Now the Armed Forces of Ukraine are fighting back so fiercely and forcing “the world’s second army” to scamper away. The people who agreed to work with Russians will now be viewed as criminals. After the territories are liberated, they will be tried and punished. Read on to find out more about how Russia is lying to its supporters and what fate awaits them in Ukraine.

Who is a collaborator

A collaborator is a citizen of Ukraine who cooperates with the enemy, serving their interests and harming their country of citizenship. This is the legal definition of the word in Ukraine.

Collaborators include those Ukrainians who publicly deny the fact of military aggression against Ukraine or the occupation of part of its territory, make calls to support the aggressor, aid the enemy’s military and enemy-backed administrations, etc.

Collaborators are also Ukrainians who have willingly accepted “positions” in illegal local “governments” or helped organize and hold illegal referendums in the temporarily occupied Kherson, Luhansk, Donetsk, and Zaporizhzhia regions.
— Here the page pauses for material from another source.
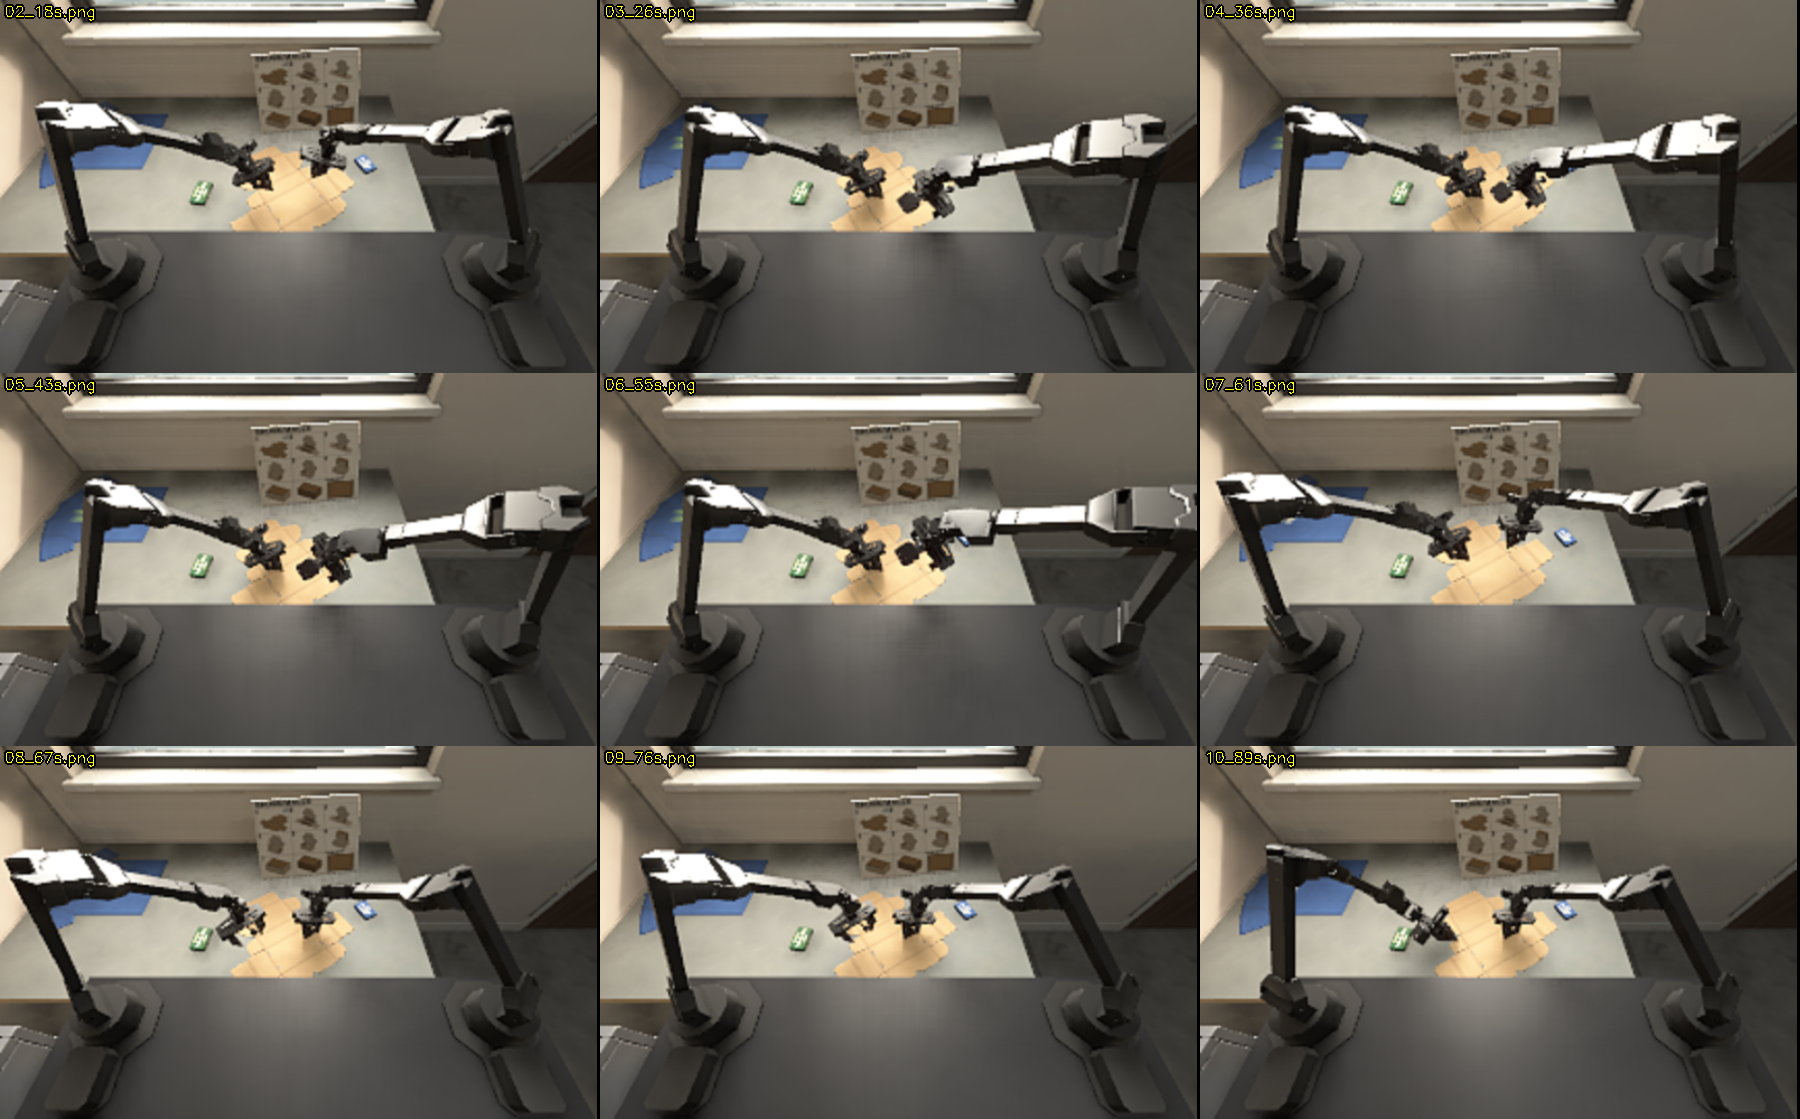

In addition, collaborators include education sector employees who have contributed to implementing Russian standards in educational institutions in the temporarily occupied territories.

By law, cooperation with Russia can be regarded either as an immoral act or as a crime. In any case, the court’s decision will be a must. The court will decide in which category each collaboration case belongs and impose penalties ranging from penal labor to life imprisonment.

Who has already made it to Ukraine’s suspect list

Ukrainian law enforcement agencies are currently investigating 1,358 criminal cases of collaboration with the Russian invaders and served 223 notices of suspicion of collaborationism. The head of the National Police of Ukraine, Ihor Klymenko, shared the data recently.

According to the police, mostly the local officials and law enforcement officers joined the occupiers. Some educators collaborated with the enemy too. “To date, 19 criminal proceedings have been registered against school principals and teachers who tried to follow Russian programs, brainwashing not only parents but also kids. Four of them have already received notices of suspicion,” Klymenko noted.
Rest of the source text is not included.